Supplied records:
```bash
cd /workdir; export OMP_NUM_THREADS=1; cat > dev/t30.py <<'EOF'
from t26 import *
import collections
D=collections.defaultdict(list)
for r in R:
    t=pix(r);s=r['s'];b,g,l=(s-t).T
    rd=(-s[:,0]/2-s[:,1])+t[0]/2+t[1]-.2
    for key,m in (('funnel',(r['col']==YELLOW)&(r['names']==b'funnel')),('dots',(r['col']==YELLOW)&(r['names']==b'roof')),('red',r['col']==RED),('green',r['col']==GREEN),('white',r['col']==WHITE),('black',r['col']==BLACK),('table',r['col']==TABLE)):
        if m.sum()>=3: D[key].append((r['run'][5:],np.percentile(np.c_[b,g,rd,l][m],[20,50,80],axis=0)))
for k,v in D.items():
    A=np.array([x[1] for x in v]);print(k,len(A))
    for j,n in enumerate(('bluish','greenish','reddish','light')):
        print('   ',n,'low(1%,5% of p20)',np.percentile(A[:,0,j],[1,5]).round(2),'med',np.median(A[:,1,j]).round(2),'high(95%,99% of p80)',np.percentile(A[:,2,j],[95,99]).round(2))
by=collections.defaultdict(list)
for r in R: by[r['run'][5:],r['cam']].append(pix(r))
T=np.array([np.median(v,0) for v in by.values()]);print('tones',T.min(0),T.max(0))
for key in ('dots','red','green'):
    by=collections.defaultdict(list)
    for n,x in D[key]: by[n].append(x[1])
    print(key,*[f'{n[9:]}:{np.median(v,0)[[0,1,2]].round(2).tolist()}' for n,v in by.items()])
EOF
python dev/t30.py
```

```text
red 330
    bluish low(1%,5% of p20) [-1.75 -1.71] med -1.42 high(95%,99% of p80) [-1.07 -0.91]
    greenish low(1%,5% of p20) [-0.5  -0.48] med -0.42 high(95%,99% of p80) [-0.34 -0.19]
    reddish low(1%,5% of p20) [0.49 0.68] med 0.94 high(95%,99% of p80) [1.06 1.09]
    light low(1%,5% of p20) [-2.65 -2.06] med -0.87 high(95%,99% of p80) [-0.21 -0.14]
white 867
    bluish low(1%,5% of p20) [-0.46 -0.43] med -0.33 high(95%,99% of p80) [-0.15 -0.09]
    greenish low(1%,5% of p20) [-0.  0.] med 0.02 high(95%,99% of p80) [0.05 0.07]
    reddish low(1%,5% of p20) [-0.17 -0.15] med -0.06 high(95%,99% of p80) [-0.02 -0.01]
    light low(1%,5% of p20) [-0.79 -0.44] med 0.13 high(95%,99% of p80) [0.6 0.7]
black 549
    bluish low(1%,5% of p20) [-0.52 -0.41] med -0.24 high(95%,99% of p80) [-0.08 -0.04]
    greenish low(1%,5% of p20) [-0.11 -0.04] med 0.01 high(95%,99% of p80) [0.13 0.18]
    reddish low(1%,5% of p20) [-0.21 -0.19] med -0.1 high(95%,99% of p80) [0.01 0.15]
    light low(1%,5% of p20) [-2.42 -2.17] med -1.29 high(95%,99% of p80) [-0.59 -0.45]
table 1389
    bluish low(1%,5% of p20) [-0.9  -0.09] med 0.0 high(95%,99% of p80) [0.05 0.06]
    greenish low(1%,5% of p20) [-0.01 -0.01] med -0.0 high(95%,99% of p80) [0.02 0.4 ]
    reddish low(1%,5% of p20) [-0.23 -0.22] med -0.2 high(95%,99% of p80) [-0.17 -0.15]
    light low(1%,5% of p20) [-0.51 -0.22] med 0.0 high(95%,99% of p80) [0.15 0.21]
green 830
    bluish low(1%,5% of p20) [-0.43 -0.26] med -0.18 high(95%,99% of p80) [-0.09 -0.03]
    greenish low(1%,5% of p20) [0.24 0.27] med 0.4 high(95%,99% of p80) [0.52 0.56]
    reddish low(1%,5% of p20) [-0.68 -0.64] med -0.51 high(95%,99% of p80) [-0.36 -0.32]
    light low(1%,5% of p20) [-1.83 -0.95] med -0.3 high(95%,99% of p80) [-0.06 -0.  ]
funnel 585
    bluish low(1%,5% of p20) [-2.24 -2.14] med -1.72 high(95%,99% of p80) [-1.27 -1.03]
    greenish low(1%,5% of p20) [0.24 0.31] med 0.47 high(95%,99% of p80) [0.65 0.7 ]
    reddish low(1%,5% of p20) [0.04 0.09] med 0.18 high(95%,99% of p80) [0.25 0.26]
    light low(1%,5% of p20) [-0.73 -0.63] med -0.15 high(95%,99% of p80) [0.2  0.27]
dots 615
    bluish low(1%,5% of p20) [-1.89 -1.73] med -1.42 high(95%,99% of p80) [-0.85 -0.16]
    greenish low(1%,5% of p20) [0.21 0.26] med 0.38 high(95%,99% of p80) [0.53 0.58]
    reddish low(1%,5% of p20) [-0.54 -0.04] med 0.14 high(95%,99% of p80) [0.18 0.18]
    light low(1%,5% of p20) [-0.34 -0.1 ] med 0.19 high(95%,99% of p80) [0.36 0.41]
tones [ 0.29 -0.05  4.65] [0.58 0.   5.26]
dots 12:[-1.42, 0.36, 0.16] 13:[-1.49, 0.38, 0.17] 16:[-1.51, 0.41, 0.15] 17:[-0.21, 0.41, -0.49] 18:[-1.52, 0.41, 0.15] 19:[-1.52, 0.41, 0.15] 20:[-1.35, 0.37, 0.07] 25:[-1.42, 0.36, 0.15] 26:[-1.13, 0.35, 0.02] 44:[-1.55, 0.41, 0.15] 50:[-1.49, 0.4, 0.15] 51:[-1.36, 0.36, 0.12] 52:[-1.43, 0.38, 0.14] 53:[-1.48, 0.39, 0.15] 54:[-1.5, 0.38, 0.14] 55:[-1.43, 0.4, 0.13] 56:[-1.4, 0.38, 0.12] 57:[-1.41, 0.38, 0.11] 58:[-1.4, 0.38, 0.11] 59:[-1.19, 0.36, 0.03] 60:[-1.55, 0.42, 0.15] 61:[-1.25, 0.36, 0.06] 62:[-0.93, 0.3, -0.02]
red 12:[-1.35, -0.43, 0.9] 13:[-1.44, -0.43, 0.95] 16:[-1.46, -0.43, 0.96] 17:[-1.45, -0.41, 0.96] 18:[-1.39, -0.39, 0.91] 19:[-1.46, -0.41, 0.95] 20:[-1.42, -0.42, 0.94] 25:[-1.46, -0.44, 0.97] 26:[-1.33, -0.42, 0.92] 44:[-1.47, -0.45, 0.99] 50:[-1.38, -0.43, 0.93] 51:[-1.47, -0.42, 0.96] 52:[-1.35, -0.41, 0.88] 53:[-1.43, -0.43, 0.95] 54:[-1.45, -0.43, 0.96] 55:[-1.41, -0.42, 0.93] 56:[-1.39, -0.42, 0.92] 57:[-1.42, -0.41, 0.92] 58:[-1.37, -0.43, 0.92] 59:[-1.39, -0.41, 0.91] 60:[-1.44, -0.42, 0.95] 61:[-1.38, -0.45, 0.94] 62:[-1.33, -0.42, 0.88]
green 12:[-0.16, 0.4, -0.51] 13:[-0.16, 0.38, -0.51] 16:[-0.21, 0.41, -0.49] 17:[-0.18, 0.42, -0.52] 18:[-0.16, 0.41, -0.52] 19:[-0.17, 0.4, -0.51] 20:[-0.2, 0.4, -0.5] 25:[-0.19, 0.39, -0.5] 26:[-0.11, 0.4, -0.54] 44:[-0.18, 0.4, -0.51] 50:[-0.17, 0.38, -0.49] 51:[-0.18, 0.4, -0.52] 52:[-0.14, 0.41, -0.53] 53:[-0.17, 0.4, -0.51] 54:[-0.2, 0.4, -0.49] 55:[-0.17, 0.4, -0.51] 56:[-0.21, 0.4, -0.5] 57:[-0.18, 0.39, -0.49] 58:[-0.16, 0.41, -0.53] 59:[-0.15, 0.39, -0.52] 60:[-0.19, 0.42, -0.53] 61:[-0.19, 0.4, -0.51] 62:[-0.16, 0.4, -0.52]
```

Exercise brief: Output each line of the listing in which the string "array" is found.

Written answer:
    A=np.array([x[1] for x in v]);print(k,len(A))
T=np.array([np.median(v,0) for v in by.values()]);print('tones',T.min(0),T.max(0))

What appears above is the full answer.